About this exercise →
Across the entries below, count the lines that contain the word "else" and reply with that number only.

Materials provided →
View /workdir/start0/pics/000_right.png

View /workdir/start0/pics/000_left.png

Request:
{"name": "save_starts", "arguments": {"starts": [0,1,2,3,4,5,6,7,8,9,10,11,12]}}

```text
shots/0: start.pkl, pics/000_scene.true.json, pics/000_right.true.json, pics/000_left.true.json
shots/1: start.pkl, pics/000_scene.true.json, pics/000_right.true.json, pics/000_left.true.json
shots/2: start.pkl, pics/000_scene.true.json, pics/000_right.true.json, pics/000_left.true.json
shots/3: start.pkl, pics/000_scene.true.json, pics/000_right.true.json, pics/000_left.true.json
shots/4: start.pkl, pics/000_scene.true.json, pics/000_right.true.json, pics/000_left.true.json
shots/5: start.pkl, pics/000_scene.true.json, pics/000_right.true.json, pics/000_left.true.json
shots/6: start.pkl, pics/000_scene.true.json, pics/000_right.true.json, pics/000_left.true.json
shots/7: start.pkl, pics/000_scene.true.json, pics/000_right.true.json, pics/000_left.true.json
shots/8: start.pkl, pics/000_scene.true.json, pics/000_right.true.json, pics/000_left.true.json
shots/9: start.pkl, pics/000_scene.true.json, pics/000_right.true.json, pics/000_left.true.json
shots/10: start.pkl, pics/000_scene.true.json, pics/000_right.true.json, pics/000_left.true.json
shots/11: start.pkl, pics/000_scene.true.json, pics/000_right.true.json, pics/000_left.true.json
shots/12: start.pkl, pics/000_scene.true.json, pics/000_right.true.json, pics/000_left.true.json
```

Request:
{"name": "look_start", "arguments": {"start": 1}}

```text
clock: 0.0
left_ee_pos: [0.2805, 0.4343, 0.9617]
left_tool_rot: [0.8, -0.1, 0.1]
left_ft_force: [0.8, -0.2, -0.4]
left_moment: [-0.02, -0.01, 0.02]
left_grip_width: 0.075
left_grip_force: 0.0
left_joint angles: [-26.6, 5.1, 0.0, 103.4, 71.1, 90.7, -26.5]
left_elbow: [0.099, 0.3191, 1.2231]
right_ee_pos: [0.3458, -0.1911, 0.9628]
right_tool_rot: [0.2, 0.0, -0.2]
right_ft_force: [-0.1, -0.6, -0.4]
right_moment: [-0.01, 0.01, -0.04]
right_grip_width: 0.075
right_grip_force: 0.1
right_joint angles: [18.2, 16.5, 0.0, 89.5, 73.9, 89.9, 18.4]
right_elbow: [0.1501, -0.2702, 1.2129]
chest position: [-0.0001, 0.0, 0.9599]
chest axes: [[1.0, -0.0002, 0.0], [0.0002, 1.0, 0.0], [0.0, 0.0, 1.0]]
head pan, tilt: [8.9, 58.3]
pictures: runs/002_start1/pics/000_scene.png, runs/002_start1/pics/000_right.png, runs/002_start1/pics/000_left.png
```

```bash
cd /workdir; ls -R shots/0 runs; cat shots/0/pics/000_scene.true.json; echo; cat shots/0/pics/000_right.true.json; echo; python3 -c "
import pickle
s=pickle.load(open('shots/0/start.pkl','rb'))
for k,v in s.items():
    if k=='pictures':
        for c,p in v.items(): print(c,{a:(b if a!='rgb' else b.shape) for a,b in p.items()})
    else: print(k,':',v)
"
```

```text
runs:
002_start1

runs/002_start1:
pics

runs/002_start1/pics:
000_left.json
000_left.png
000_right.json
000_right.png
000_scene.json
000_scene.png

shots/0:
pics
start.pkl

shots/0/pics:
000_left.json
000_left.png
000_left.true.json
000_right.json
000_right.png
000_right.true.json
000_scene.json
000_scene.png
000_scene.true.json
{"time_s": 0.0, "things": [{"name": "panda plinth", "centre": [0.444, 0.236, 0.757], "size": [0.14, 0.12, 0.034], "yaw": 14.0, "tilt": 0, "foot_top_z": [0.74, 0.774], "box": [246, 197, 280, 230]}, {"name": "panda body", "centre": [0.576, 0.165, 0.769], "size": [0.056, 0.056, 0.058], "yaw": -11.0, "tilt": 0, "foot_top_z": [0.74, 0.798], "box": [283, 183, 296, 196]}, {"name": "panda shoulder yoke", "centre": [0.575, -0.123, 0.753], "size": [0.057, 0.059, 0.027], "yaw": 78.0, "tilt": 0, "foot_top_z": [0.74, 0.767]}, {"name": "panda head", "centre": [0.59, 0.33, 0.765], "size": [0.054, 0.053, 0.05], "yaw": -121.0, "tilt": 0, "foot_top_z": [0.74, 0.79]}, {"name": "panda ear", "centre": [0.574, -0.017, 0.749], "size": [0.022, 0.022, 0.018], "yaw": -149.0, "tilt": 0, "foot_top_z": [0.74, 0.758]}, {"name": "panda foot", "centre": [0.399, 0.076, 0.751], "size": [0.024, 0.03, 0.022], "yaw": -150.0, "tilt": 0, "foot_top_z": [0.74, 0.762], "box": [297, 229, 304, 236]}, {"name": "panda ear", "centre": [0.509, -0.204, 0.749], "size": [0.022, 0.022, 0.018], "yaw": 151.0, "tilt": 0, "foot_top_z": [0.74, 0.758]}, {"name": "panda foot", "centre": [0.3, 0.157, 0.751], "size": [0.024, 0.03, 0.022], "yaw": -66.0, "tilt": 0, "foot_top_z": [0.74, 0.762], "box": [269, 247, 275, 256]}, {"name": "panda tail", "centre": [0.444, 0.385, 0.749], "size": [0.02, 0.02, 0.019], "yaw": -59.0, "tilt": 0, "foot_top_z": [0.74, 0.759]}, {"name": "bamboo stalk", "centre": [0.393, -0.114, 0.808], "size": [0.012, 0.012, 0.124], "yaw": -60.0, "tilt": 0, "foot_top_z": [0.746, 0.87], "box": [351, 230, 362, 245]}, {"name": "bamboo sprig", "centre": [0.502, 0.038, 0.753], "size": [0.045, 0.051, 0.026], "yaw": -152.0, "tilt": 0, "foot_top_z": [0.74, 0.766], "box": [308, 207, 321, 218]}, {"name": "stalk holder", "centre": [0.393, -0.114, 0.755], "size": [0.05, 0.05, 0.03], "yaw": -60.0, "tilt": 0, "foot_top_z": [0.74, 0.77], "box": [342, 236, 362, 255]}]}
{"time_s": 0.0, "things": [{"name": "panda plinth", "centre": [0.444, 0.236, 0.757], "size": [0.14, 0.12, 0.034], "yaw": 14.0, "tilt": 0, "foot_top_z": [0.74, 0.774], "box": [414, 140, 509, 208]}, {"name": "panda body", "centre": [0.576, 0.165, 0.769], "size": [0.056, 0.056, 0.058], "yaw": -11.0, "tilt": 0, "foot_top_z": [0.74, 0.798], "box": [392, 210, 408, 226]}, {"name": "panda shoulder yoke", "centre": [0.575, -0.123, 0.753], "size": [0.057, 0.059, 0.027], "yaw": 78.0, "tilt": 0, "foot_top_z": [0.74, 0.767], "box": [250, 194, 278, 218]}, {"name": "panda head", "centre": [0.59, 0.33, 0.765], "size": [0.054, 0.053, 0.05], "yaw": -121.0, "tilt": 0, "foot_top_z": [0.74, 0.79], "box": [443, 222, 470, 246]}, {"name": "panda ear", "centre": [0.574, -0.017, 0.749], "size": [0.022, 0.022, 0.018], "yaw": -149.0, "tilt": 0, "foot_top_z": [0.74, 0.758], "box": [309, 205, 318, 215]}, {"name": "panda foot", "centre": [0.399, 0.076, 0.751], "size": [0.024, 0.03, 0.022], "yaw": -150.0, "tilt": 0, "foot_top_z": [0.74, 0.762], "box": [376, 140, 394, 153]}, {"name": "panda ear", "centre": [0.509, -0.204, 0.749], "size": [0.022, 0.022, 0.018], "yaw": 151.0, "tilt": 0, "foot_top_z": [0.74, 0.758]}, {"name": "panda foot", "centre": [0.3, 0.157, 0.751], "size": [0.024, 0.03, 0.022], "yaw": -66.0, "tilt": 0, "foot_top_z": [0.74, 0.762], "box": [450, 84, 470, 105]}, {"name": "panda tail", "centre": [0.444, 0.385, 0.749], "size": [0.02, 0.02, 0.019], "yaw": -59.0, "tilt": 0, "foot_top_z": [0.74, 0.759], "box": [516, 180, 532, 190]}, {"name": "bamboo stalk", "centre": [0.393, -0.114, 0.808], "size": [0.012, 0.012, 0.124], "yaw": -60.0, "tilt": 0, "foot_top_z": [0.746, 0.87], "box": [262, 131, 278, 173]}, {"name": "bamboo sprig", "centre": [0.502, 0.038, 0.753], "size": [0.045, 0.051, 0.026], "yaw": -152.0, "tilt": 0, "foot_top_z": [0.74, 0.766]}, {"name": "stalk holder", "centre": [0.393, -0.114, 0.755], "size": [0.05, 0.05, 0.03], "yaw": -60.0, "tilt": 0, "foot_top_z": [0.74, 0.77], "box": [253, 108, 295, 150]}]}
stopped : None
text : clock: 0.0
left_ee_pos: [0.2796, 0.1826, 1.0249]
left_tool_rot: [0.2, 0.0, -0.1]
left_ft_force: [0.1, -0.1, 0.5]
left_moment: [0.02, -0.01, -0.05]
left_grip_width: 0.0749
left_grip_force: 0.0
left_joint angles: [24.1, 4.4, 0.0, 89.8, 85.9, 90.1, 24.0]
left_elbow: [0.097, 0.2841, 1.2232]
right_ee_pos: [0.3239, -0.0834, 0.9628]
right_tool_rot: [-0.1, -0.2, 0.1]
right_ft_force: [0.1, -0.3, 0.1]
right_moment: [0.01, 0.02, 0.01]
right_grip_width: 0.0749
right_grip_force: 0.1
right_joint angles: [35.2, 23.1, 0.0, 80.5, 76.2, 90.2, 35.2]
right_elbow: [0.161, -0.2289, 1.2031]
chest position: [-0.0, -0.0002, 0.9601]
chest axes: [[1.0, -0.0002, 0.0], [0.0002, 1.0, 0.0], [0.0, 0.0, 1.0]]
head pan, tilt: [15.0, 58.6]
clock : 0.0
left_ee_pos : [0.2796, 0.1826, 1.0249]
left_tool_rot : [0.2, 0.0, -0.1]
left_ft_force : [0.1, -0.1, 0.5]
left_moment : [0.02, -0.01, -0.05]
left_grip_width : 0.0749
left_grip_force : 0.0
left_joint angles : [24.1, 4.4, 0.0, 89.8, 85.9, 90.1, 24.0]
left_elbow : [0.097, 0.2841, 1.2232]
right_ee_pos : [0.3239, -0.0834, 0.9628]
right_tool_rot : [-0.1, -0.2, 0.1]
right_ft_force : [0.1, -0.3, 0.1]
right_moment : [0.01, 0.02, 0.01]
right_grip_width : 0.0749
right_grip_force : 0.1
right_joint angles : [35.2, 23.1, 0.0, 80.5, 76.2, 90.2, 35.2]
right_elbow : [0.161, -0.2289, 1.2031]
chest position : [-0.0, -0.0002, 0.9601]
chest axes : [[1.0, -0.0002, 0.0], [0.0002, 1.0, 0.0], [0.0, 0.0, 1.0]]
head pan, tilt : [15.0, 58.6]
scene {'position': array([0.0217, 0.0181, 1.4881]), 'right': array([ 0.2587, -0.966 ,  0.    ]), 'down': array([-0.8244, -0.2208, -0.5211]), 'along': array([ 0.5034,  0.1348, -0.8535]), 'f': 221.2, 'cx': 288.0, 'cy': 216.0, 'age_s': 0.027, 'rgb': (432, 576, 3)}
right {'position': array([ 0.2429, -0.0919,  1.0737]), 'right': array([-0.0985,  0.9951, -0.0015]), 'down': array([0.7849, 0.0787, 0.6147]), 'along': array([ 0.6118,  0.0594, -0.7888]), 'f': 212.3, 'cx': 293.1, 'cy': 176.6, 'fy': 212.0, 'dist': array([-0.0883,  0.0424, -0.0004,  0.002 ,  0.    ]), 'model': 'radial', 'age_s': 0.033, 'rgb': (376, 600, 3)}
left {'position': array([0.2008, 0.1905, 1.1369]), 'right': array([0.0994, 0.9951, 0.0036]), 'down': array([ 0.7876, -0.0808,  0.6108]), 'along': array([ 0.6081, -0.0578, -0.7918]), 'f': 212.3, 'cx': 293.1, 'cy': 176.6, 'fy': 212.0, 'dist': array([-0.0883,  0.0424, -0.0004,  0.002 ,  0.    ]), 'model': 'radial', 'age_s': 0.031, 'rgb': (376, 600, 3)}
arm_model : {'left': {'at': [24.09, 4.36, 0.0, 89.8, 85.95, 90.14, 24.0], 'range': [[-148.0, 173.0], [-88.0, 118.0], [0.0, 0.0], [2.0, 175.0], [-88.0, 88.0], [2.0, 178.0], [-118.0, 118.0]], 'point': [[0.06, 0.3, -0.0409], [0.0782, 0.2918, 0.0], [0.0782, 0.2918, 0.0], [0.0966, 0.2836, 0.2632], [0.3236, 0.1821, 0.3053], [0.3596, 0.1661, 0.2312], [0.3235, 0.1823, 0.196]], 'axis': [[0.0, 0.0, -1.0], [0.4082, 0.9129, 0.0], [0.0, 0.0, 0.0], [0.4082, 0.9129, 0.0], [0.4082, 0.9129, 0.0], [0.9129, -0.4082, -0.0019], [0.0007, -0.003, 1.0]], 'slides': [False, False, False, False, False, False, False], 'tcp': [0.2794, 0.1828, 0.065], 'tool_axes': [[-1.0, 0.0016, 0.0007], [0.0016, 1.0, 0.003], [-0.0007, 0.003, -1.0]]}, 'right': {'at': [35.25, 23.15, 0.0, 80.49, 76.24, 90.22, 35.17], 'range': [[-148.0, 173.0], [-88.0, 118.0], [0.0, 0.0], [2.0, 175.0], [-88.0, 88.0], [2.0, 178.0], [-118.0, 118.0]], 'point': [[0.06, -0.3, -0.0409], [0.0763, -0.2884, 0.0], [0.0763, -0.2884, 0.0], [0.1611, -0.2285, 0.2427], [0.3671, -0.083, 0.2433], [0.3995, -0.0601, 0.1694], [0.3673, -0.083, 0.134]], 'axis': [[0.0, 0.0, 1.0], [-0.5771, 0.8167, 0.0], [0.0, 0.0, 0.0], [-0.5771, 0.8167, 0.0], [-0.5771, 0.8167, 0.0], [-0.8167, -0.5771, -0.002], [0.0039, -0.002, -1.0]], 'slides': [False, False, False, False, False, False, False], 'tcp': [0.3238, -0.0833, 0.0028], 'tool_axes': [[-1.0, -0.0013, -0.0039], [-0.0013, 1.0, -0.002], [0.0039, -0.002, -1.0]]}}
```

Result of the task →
2